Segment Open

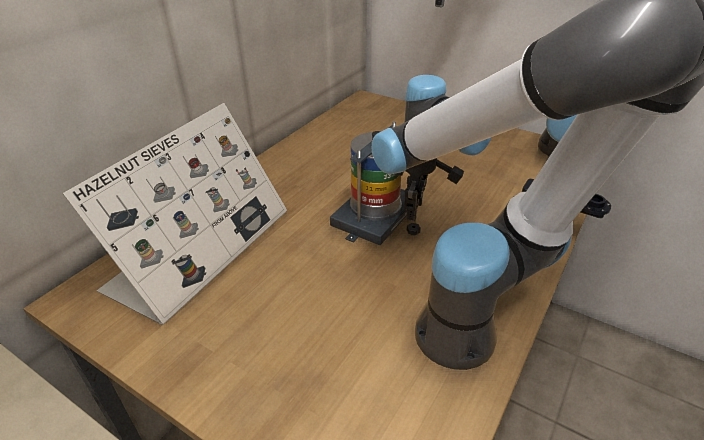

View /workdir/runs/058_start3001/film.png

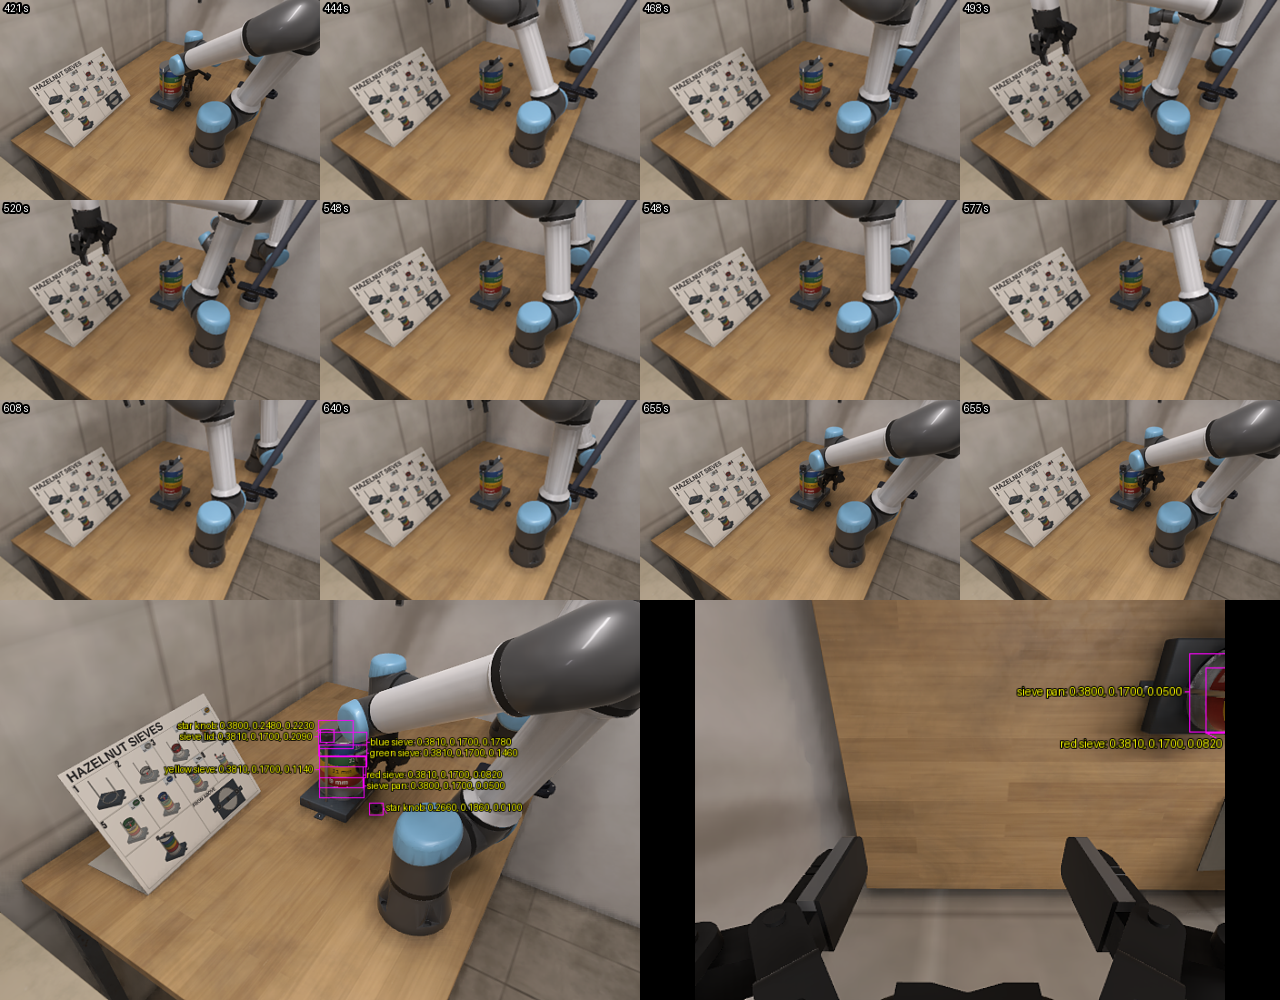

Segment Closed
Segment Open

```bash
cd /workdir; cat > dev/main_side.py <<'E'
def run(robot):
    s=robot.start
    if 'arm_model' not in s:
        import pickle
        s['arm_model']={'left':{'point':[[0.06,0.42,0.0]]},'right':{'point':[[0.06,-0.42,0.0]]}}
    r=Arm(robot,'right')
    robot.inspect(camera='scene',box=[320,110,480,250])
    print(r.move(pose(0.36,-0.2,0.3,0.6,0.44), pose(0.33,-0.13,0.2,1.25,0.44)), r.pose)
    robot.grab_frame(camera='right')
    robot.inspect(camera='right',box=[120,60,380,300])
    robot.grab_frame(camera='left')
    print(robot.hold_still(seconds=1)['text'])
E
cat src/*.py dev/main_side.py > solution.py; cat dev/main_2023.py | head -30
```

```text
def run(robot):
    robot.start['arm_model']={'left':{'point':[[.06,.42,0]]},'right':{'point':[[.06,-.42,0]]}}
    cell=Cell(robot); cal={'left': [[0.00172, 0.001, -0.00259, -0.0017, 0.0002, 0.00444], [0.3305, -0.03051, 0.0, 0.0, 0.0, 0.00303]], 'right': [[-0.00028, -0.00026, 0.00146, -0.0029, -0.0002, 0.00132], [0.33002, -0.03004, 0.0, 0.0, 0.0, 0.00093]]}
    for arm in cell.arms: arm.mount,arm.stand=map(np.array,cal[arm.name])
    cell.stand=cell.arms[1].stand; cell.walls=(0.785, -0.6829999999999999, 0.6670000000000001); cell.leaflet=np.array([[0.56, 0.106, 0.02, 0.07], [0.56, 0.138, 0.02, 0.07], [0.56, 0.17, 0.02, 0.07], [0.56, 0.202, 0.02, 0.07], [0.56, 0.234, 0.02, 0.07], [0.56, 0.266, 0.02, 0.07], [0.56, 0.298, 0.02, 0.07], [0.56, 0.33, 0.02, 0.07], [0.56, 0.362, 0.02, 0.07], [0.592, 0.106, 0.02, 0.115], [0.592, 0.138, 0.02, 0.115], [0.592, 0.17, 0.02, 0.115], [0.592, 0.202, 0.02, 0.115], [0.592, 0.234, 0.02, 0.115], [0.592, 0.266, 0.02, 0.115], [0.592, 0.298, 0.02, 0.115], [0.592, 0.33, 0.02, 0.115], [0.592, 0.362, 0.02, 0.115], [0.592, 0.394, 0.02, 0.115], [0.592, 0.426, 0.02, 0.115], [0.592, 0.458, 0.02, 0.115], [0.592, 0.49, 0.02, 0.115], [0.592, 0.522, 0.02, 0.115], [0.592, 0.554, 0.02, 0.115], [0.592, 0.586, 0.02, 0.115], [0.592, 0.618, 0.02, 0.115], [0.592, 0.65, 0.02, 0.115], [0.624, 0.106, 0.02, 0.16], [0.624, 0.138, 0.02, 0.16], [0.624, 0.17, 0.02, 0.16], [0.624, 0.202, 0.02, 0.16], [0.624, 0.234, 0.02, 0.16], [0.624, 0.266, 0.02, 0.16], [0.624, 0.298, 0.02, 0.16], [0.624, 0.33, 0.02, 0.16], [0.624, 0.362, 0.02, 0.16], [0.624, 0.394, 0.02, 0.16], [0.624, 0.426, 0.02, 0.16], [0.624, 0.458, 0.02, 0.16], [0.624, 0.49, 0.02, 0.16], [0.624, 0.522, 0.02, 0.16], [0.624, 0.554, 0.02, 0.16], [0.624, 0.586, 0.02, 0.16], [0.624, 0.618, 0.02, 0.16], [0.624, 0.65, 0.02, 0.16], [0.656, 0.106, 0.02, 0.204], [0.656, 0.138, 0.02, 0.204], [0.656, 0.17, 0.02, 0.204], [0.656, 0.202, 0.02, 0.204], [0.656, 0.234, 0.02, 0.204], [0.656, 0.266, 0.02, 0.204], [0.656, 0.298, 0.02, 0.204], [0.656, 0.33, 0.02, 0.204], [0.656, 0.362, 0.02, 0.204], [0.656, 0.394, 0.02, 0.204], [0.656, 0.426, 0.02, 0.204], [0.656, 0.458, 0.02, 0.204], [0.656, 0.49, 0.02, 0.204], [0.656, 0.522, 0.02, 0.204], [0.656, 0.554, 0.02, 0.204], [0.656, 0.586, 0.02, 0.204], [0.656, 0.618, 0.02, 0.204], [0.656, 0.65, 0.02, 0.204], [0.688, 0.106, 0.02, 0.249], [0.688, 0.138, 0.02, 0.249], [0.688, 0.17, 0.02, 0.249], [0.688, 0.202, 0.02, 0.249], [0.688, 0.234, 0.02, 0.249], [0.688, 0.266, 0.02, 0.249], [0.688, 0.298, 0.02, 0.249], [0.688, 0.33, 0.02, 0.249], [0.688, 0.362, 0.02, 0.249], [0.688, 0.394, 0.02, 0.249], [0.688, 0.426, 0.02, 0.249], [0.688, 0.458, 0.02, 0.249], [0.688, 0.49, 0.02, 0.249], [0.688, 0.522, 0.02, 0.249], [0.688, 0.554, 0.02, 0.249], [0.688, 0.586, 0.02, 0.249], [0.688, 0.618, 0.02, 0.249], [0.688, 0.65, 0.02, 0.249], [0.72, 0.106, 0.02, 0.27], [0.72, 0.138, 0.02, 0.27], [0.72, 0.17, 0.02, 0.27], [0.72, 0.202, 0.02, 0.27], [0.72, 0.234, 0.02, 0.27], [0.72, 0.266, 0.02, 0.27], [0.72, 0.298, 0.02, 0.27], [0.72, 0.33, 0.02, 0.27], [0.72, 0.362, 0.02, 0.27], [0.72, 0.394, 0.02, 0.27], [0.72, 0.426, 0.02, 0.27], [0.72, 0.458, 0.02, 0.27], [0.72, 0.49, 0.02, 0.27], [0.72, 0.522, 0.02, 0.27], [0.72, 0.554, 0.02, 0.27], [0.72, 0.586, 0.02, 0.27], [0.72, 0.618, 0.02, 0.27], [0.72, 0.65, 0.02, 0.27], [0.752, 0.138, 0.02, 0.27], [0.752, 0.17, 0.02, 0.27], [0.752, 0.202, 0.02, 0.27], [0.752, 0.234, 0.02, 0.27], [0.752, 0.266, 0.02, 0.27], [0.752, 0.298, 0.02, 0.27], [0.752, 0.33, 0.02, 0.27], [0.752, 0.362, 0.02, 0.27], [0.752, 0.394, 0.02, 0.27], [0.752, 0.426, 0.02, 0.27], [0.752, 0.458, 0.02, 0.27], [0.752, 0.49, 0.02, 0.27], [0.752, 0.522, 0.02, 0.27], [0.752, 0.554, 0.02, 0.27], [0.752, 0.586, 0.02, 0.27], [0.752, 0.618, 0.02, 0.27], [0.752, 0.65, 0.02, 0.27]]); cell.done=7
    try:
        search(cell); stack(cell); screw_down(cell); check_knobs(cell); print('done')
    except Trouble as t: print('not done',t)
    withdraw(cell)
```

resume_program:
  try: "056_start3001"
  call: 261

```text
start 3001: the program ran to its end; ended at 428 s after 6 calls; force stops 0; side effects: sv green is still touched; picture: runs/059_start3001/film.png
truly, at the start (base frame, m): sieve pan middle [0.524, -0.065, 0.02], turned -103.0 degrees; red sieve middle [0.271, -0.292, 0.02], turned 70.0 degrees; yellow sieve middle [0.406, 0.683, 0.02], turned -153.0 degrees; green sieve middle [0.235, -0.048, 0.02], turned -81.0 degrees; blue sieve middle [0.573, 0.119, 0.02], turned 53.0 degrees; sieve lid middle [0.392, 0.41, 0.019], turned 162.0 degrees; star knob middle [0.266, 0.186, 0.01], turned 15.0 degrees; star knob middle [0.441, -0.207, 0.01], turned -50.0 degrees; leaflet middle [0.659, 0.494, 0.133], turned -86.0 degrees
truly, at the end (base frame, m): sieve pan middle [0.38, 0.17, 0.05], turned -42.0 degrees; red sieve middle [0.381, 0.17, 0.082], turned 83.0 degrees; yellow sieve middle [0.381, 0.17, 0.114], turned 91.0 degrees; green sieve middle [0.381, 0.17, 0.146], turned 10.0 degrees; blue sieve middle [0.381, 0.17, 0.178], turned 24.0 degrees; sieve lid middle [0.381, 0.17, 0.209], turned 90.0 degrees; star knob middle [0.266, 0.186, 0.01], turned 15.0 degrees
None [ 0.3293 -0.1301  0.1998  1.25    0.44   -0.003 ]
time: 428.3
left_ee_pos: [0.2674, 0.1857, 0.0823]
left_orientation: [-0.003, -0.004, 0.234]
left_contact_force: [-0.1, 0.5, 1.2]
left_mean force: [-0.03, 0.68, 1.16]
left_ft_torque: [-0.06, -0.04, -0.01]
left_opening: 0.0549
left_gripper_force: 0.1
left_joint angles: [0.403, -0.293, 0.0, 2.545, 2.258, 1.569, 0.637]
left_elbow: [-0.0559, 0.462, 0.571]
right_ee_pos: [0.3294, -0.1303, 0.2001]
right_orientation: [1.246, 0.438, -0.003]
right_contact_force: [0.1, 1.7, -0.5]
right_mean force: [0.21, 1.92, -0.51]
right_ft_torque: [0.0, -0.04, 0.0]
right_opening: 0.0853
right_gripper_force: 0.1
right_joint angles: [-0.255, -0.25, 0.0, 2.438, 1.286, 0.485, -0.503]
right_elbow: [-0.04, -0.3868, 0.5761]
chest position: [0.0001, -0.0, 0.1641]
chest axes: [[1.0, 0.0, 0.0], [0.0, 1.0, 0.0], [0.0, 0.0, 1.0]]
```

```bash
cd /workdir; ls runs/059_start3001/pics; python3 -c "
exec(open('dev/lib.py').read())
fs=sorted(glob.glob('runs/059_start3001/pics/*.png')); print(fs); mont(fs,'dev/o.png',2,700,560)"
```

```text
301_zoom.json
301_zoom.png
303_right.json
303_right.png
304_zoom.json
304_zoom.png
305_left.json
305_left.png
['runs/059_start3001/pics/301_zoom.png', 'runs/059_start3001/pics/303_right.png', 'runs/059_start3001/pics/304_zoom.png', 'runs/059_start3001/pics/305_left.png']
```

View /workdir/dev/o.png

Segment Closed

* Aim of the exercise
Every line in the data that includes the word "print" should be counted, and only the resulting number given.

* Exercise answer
5